Fundraising-Echo: Stellen Sie sich bitte einen jungen Verein vor, der auch so etwas Ähnliches machen möchte. Was würden Sie ihm raten? Was wäre ganz wichtig bei einer Neugründung?

Faass: Am Anfang steht das gute Projekt, die gute Idee. Aus unserem Projekt kann man sicherlich lernen, dass privates Engagement viel leisten kann. Dass man sich nicht zu schnell durch administrative Widerstände beirren lassen sollte. Wichtig ist aber auch, dass das Projekt auf ganz breiten Schultern abgestützt ist.

Dr.
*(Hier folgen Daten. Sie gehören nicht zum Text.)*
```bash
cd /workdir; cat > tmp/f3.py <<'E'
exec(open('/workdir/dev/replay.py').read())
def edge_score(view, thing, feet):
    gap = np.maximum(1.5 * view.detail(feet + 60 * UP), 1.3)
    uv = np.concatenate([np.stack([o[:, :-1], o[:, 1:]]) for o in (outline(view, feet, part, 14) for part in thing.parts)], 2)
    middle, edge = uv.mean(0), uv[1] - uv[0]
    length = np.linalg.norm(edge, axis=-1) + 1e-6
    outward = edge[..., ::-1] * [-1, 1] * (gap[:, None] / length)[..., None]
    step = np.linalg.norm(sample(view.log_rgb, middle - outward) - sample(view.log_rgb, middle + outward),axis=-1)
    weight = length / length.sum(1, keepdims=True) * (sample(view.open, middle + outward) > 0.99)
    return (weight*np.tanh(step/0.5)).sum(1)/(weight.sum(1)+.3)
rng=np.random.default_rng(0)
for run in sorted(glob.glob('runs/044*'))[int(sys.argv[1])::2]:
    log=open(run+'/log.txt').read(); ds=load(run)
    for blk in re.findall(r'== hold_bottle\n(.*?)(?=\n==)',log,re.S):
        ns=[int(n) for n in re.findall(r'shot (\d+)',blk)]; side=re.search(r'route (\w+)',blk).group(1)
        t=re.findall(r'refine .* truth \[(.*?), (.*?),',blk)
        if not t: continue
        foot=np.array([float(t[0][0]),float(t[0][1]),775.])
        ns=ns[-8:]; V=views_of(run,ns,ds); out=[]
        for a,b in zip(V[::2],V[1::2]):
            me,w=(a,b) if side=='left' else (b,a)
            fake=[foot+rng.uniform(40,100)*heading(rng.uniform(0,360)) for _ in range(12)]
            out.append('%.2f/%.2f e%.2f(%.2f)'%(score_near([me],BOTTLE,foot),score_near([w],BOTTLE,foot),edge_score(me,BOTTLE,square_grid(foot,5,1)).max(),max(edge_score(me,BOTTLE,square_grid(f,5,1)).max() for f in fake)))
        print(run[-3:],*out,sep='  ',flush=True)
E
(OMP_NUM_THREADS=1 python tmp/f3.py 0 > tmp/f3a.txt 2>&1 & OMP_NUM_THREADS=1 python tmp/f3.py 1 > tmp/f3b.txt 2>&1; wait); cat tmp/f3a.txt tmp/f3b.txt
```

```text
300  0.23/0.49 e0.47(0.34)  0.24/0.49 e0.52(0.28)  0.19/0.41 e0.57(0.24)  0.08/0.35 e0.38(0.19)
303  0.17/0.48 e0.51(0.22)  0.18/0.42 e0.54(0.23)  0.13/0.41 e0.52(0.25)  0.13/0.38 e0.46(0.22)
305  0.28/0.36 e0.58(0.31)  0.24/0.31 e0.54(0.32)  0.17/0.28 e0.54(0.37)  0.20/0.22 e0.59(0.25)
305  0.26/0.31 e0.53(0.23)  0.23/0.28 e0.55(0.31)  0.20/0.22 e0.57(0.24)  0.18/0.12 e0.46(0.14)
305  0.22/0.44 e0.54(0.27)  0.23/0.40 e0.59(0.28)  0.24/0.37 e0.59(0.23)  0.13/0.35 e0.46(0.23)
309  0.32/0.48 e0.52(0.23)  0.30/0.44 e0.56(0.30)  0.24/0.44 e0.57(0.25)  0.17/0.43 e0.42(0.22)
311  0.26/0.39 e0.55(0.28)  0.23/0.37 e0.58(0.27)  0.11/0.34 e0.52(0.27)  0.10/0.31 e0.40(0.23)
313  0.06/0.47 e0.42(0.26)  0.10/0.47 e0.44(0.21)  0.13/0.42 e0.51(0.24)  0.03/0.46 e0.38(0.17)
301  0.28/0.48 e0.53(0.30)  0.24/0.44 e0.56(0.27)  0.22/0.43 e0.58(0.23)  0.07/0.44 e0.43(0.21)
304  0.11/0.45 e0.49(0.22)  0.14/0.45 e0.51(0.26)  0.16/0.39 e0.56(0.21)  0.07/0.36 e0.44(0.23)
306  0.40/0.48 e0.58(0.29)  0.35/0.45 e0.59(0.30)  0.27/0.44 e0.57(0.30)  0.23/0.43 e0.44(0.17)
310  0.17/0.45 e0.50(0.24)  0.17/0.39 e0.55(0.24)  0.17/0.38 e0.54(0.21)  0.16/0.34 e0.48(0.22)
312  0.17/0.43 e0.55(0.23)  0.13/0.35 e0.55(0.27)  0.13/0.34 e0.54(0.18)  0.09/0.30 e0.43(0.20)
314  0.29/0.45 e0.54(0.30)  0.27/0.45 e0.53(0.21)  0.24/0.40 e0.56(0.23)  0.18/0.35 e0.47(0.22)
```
Martin Faass vor der Liebermann-Villa am WannseeFoto: © Bernd WannenmacherOhne öffentliche Zuwendungen auszukommen ist schwierig. Bei uns kamen viele glückliche Umstände zusammen: ein großartiger Künstler, eine bedrückende Familiengeschichte, die zugleich ein wichtiges Stück Berliner und deutsche Kulturgeschichte zwischen 1900 und 1940 widerspiegelt. Es ist ein Garten, der von seiner Konzeption zu den wichtigen historischen Gärten in Deutschland gehört. Es ist eine Malerei, die hoch geschätzt und von dem wichtigsten Maler in Berlin stammt. Außerdem dieser tolle Ort, wo man schön sitzt, auf den Wannsee guckt und Kaffee trinkt. Und nicht zu vergessen: die Ehrenamtlichen, die mit ihrem Engagement das alles möglich machen.